Strangly Smudged

By Lenora Rand

Ash Wednesday. It's a jarring day to me. A few random people show up in the morning at work with black smudges on their foreheads and when I first see them it takes a second to register, to recognize the sign of the cross, the thumbprint of ashes. Yesterday, one of the administrative assistants at my work, a hard-working recently divorced young Mom, slipped back into her chair after lunch with an ashy cross on her face and a slightly guilty look. Like she was sorry to admit it, in and among her group of "too cool for God" co-workers, that she believes in this whole crazy Jesus/redemption/Lent thing, even though she may not know why. Or maybe that's just me, reading too much into everything. Maybe she was just feeling guilty about taking a little longer for lunch.

Last night I went to the Ash Wednesday service at our church and I was struck by the reading of Isaiah 58 about how much people wanted to be connected with God but couldn't quite get it right. They were doing what they knew how to do--fasting, prayer, sackcloth and ashes--but it wasn't really getting them anywhere. But they wanted it to. Like those people at my work with strange markings on their foreheads, they were looking for some kind of relationship with God, and some kind of insight into why we're here and what the hell we're supposed to do with ourselves while we're here. And they weren't afraid to admit it.

I was sitting in one of the pews close to the front last night,  so I was one of the last to go forward for my ashes. Which meant I had a ringside seat for the line of people walking up, kneeling, receiving their cross, turning to go back to their seats, a newly marked man or woman. Everyone was quiet and orderly and serious...even the 5-year-old, angelic-faced blonde girl who walked up to the front with her Mom, but went alone to the pastor at the railing for her ashes. When she came back the girl was smiling, like she'd just gotten away with something.

While I was waiting I was thinking about the words the pastors say when they draw the cross on your forehead. You come from dust and to dust you will return. In years past those words have annoyed me, troubled me. I get the whole Lent as a time for penitence and personal reflection thing, but why must we start it with those words that seem to be just a reminder that death is going to come at some point…as if we'd forgotten. How many are dead in Haitii? In Iraq? How many people have we lost this year to cancer, to car accidents to old age? Do we really need a reminder that death is stalking all of us? Couldn't we start Lent off with something more positive and affirming? Couldn't the cross on our foreheads symbolize that we are loved by God, claimed by God, that we belong to God? To me, that’s always seemed like a "nicer" way to kick off Lent--with a message of God's love, with the symbol of God's touch on our lives.

But last night those words finally made some kind of sense to me. You come from dust and to dust you will return. Which basically means. I am not God. You are not God. We are simply human beings.  We can't fix things. We can't do things perfectly. We don't know everything. We can't DO everything. We don't have all the time in the world.

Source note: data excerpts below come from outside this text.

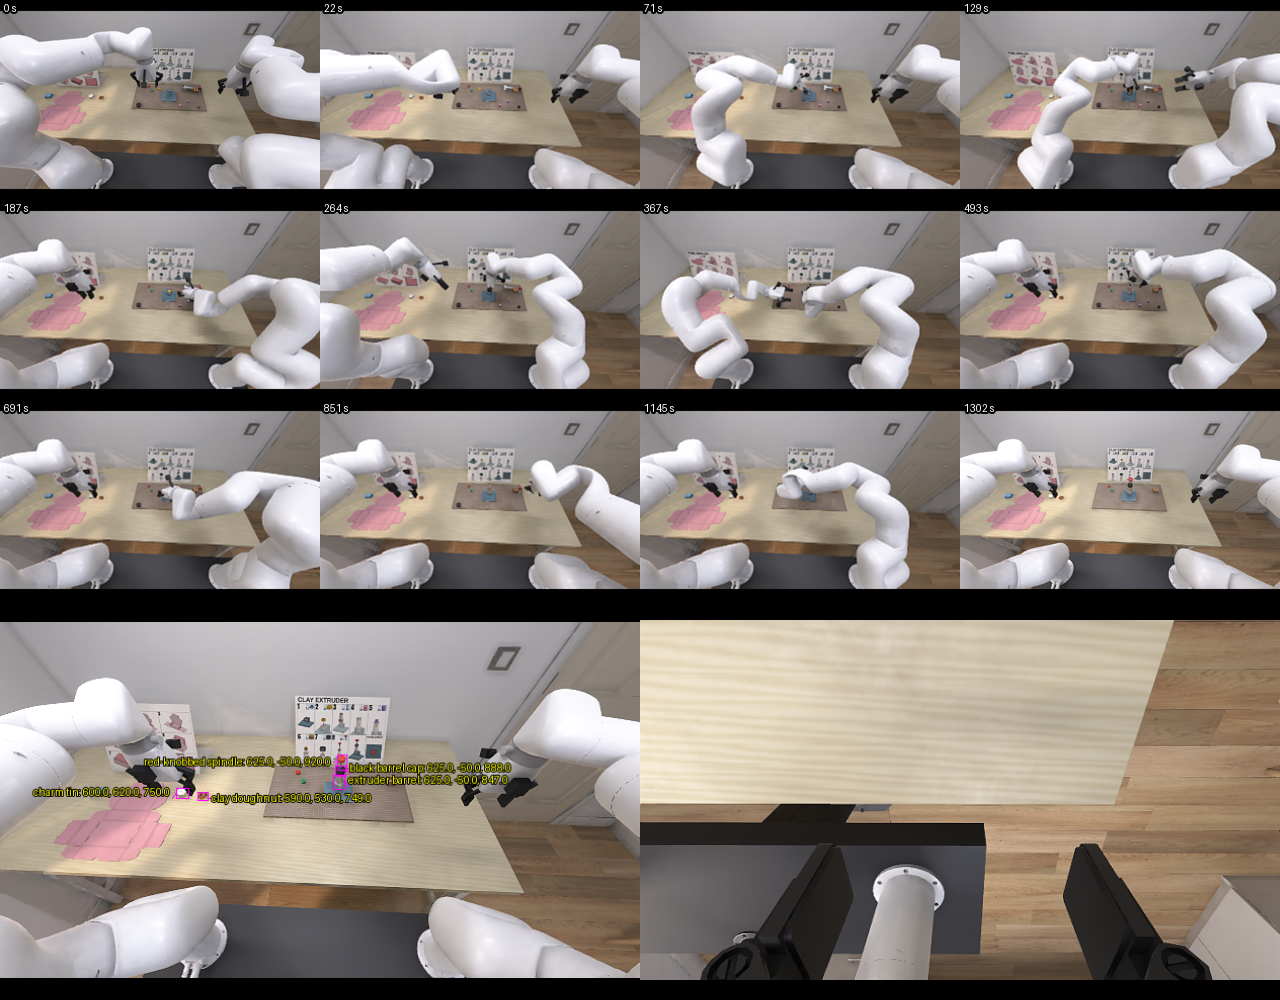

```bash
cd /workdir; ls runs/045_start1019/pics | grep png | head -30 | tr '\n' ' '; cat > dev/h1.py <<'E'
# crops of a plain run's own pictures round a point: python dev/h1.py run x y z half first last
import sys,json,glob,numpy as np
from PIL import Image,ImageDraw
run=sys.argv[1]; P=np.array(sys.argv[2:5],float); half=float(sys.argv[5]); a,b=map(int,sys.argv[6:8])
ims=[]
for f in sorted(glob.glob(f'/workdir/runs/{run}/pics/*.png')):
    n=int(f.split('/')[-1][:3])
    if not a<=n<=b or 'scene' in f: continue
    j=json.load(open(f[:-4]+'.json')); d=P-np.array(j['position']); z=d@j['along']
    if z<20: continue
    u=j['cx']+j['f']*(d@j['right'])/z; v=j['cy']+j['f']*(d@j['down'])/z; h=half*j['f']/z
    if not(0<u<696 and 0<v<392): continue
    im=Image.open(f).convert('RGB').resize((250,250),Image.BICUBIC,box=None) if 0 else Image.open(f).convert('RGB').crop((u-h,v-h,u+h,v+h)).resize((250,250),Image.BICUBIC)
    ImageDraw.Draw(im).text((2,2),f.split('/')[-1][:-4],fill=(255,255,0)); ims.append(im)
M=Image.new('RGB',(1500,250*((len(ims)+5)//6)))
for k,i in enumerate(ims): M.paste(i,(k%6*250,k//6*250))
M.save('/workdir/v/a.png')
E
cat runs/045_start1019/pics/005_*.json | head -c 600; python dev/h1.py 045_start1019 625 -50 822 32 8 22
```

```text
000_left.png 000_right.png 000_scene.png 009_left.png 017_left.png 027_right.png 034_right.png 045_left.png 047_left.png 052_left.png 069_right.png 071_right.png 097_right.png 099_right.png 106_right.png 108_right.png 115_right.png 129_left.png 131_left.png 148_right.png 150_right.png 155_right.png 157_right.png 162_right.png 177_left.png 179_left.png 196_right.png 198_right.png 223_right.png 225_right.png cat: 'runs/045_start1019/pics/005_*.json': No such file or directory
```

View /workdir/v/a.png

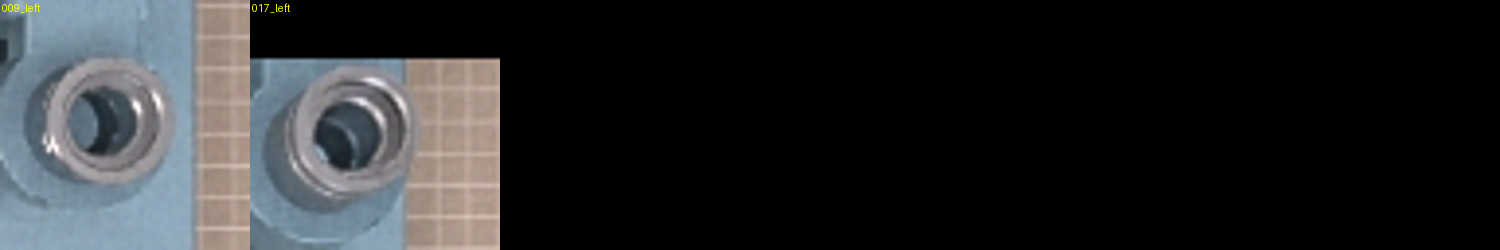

So I want to start there with Lent this year. Reminding myself that I am human, not God. Too often I think I should be God, or at least powerful and perfect and all knowing.  Rather than simply flesh and blood, finding my way through every day like a blind person touching an elephant--what is this whole thing?

Ashes on the forehead to remember that I am a mere mortal. And I'm not afraid to admit it. To admit that I can't do everything. I can't do everything perfectly, I can't control any of this. I can only live honestly and openly and lovingly in the midst of all I can't fix or manage or control.  This strange smudge on the forehead to remind me that life is short. 

I just have today. What will I do with today?